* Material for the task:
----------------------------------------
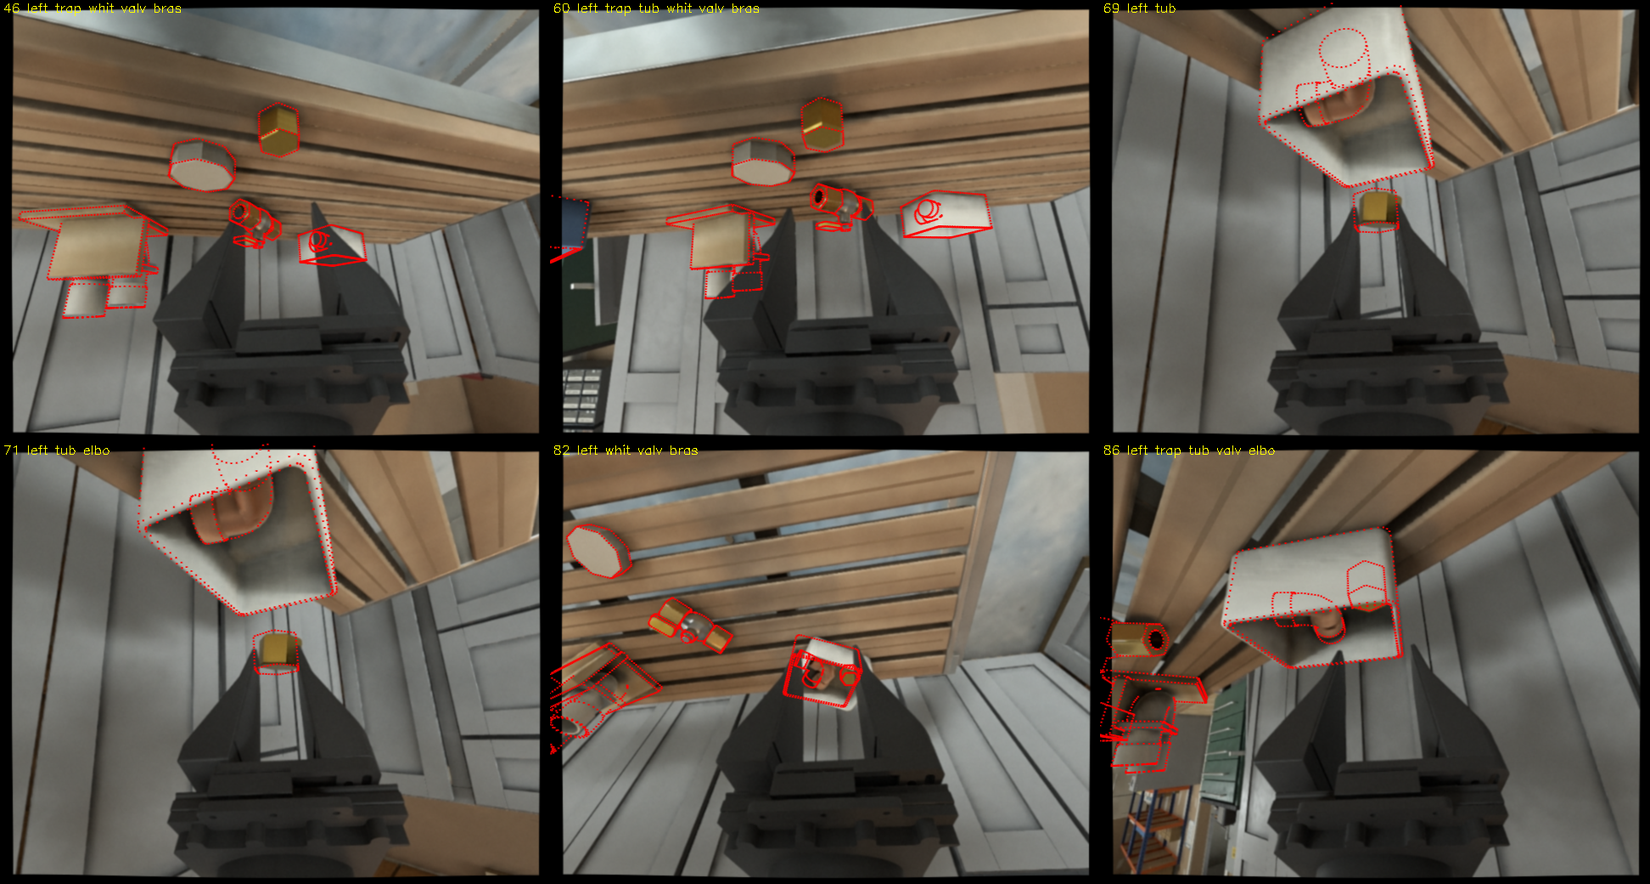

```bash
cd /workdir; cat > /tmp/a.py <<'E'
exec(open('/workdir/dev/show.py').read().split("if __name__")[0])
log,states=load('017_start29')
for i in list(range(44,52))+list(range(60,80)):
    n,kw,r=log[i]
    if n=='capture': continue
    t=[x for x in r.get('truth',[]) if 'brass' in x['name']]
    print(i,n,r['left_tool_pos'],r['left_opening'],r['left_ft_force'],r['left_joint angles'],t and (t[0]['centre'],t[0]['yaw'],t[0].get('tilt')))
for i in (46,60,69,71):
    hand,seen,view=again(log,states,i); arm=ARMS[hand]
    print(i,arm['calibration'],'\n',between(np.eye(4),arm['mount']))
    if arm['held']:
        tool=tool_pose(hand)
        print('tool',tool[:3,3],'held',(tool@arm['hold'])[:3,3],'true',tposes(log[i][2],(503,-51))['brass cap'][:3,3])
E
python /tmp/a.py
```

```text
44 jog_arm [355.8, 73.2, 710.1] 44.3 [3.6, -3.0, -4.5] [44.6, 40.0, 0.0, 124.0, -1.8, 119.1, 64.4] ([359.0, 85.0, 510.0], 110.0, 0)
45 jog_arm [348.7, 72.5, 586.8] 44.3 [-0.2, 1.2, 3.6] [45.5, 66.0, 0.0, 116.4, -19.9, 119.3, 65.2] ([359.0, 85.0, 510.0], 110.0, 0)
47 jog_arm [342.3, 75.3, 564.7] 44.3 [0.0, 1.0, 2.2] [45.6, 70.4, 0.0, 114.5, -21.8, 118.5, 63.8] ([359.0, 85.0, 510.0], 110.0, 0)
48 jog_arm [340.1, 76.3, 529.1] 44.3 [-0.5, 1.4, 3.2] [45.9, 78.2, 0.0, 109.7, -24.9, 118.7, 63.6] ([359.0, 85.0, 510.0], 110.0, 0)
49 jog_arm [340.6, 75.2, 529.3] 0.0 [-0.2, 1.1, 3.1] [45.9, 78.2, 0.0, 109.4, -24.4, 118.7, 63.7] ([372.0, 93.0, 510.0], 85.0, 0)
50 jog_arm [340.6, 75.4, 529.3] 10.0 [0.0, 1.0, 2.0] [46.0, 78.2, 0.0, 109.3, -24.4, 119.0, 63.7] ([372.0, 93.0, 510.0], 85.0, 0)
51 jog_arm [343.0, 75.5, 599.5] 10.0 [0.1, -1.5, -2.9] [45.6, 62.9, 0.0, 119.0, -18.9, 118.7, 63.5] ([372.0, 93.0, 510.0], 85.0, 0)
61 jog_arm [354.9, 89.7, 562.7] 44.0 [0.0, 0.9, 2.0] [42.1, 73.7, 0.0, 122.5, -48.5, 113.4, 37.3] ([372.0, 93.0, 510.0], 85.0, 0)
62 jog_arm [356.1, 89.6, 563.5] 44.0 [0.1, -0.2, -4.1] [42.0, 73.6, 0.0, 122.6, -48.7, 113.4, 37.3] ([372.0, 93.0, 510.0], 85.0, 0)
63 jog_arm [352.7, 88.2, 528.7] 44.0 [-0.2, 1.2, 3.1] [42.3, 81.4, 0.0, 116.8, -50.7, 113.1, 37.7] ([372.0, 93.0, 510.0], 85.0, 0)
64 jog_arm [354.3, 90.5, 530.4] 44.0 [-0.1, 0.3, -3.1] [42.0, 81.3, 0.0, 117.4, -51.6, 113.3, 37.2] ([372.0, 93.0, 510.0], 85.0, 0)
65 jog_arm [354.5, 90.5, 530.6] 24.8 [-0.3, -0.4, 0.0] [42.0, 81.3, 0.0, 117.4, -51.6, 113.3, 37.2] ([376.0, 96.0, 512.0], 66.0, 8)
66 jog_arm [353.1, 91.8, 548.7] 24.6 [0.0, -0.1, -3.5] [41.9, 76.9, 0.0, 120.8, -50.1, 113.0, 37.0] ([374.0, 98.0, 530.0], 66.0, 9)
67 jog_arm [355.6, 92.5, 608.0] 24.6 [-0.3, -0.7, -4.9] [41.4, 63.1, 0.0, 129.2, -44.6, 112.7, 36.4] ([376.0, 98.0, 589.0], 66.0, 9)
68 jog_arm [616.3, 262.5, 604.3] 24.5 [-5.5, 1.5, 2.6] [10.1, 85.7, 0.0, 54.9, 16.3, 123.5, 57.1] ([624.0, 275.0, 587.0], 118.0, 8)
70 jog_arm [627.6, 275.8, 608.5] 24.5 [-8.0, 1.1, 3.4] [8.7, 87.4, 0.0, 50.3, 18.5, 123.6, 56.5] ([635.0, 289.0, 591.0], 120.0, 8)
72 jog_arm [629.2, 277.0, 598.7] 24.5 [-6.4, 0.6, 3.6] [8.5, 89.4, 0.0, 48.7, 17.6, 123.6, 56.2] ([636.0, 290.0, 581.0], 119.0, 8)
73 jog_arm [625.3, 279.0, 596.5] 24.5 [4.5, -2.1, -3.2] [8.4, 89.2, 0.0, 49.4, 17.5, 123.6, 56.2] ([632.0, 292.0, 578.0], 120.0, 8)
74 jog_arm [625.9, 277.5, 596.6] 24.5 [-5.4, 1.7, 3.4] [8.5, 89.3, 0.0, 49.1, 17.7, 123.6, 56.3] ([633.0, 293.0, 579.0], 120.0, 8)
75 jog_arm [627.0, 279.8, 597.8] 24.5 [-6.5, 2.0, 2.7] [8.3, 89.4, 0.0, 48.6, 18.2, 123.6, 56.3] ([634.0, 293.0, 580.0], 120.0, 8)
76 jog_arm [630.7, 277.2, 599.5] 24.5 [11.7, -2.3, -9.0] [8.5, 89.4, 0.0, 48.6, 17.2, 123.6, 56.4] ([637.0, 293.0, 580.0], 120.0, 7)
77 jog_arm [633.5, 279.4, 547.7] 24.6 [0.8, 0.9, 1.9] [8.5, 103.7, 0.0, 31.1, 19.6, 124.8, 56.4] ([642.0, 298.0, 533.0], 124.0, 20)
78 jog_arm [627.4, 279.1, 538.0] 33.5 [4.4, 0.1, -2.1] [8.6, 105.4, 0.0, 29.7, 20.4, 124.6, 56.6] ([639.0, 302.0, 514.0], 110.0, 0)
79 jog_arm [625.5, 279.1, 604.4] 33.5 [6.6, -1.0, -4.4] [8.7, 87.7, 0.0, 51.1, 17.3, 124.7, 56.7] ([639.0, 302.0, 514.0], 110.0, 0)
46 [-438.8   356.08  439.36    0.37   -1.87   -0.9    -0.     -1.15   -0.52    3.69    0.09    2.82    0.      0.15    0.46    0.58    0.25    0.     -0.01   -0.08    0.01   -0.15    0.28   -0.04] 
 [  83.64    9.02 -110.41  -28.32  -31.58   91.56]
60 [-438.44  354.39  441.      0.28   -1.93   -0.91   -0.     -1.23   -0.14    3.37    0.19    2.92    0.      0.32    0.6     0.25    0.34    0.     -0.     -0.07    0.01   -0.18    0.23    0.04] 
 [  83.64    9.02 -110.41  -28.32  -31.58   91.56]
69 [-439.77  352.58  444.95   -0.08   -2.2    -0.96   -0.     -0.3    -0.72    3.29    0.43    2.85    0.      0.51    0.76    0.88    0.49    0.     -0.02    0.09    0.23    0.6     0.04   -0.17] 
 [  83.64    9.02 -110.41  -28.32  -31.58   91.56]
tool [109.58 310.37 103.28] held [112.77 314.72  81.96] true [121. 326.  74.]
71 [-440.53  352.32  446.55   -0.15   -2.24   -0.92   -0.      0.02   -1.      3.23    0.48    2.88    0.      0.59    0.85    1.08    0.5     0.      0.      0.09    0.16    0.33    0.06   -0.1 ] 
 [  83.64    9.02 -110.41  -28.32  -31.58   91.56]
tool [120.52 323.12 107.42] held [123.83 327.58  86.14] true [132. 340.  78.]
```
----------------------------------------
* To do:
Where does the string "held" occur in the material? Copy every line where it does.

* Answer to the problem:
    if arm['held']:
        print('tool',tool[:3,3],'held',(tool@arm['hold'])[:3,3],'true',tposes(log[i][2],(503,-51))['brass cap'][:3,3])
tool [109.58 310.37 103.28] held [112.77 314.72  81.96] true [121. 326.  74.]
tool [120.52 323.12 107.42] held [123.83 327.58  86.14] true [132. 340.  78.]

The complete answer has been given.